The recovery from the pandemic may vary across the African sub-regions, with some parts faring better quickly than others, however, with the fall in global demand, global inflation, and higher borrowing costs, among other factors, the continent is far from full recovery from the pandemic [35].

Conclusion

The COVID-19 pandemic has evidently had negative consequences on global health and economies, particularly, in countries in Africa persistently plagued with weak healthcare systems and deprivable maternal and child health outcomes. It is therefore fair to expect a more grievous long-term impact on the health, socio-economic and overall wellbeing of women and children in Africa. Generally, there are still ongoing impacts of long-COVID, which will require further mobilization of resources, and this will likely put a strain on already weak health and economic systems [54].

Although lockdowns have been lifted in all African countries, the disruptive impact of the pandemic restrictions on maternal and child health outcomes will still linger on.

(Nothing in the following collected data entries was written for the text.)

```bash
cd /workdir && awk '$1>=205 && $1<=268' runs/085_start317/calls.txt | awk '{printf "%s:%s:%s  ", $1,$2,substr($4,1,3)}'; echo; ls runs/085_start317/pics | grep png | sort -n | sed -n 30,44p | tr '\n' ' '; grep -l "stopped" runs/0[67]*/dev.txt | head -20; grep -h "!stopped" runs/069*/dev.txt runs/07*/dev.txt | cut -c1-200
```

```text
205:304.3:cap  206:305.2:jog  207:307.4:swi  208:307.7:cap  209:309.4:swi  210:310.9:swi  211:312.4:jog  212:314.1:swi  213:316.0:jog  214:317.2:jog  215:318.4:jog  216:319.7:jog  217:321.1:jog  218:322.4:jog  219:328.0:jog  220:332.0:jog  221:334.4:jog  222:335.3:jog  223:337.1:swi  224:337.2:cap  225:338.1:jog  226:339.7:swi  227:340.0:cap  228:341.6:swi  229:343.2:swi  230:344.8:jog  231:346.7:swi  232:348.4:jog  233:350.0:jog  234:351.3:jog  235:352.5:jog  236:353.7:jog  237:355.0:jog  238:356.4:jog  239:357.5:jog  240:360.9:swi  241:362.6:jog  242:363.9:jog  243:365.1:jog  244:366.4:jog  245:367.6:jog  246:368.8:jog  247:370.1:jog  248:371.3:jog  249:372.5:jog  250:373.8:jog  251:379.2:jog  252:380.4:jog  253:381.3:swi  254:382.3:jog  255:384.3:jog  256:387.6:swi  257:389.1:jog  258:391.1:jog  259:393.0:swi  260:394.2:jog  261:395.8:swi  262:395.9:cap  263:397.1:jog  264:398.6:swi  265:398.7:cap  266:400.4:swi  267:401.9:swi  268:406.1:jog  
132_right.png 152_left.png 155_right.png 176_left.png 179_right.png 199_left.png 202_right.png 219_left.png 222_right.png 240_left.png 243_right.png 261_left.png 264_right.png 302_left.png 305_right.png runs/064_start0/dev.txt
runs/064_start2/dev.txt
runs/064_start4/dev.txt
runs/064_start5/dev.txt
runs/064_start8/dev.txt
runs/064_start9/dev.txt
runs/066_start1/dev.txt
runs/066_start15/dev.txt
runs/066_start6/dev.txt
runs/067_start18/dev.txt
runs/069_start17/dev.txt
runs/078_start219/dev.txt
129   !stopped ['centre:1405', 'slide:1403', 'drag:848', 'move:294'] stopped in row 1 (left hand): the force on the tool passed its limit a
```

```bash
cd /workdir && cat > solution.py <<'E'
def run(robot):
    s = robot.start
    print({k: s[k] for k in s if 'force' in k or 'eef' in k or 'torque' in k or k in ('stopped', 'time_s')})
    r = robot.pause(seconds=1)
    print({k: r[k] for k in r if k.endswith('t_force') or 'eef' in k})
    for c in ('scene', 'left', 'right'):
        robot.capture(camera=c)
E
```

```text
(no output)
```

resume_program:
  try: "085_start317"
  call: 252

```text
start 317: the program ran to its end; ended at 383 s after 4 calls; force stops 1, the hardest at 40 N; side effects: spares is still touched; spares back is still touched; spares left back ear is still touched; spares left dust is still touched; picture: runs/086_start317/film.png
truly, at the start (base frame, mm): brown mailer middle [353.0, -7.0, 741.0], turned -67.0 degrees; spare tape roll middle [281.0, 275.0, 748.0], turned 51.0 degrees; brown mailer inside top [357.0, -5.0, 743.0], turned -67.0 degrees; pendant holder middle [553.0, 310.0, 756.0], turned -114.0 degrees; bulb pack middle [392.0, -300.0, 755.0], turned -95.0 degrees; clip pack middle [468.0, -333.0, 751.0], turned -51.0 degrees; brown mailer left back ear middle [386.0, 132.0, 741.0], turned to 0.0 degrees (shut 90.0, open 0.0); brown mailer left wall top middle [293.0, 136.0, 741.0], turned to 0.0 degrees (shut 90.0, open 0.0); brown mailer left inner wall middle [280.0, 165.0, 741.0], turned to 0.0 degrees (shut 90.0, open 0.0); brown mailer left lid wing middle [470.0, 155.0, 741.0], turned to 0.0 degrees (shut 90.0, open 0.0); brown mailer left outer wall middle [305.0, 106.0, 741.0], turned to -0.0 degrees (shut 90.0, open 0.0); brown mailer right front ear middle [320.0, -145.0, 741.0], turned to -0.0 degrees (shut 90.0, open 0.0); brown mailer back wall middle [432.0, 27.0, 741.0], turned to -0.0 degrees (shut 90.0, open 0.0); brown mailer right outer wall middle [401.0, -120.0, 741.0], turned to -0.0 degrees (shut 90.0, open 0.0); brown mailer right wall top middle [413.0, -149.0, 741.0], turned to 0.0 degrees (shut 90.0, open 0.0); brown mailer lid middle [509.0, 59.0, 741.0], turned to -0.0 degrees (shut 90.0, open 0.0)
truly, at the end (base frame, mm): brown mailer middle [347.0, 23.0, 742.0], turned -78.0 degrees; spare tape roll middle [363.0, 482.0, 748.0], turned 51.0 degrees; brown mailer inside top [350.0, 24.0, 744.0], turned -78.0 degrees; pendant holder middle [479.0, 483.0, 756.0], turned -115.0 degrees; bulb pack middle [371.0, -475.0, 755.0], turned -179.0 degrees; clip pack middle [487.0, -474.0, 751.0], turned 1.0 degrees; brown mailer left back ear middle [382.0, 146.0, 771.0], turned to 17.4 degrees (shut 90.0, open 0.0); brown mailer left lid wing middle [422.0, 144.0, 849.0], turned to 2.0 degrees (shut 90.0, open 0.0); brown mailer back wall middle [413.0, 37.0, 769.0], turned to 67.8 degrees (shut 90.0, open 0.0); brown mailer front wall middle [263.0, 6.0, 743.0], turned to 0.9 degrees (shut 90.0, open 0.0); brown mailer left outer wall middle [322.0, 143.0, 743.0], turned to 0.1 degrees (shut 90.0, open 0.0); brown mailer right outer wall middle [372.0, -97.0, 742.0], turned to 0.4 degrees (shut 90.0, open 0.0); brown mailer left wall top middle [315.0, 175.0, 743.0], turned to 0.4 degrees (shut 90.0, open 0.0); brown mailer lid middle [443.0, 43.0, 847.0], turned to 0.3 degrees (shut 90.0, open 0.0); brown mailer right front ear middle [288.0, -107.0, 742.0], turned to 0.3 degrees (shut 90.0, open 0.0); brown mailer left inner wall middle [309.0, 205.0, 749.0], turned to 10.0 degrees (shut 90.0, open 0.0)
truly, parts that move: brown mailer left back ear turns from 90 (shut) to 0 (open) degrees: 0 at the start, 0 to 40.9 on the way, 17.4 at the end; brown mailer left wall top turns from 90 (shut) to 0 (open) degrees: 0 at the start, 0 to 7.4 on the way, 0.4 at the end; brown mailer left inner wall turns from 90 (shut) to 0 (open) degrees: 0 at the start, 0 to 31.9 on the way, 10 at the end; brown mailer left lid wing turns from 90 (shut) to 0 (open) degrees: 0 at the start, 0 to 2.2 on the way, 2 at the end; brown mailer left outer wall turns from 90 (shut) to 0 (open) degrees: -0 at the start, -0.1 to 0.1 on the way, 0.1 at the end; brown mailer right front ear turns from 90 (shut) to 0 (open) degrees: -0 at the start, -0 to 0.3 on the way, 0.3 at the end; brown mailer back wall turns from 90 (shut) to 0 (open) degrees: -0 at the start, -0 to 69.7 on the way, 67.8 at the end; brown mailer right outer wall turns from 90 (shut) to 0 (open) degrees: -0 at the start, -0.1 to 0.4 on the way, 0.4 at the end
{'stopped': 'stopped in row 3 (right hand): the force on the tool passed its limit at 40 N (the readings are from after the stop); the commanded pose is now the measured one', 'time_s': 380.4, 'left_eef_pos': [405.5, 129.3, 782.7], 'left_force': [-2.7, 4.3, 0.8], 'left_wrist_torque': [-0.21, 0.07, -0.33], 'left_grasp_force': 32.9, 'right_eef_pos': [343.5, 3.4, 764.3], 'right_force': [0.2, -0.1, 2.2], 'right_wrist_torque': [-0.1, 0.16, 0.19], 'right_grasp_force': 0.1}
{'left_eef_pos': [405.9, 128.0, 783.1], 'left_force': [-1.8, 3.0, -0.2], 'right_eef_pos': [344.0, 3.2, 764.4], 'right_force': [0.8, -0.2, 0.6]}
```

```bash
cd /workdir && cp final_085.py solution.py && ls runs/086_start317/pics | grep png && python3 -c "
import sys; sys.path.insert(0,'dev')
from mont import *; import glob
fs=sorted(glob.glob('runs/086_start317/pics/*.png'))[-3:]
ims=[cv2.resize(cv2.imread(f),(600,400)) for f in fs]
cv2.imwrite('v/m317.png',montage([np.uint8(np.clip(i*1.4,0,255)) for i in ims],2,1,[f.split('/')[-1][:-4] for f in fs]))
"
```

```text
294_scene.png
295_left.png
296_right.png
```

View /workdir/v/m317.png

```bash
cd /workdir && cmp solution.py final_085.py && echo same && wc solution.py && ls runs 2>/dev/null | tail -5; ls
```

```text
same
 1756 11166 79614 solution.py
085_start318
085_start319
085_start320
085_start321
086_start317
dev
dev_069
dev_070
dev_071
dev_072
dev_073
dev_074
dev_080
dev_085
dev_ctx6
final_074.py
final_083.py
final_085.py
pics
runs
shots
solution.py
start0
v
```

While these impacts may be overwhelmingly innumerable and intense, it is not too late to provide comprehensive and tailored services in schools and local communities to address these complex issues through a more gendered lens by prioritizing women’s safety in African countries.

As governments and policymakers in the region allocate resources to address the COVID-19 pandemic, comprehensive programs focusing on sexual and reproductive health, continuous education and awareness creation, social welfare services, and research should be part of national and institutional budgets. This will equip the  most vulnerable population to deal with the negative impacts of the pandemic. In individual countries, existing policies geared at protecting the rights of women and children against domestic violence and forced marriages should be purposefully enforced, as these factors have multi-throng effects on the overall health of these individuals as well as the economy, both in the short and long run. Without the implementation of strategic interventions, these numbers will rise exponentially by 2050 (33). Significant measures should also be pursued remembering the fact that the improvement in women’s health is a measure of progress and development in countries.

In learning from the ongoing COVID-19 pandemic, African countries need to remain alert and have action plans in place to effectively deal with future crises. This will help build the capacity of the health and economic systems to withstand emergencies while sustaining the provision and utilization of key services. The pandemic has had intersectional gendered implications and therefore there is a need for a more gender-based approach and response to the continuous impact on women and children in African countries.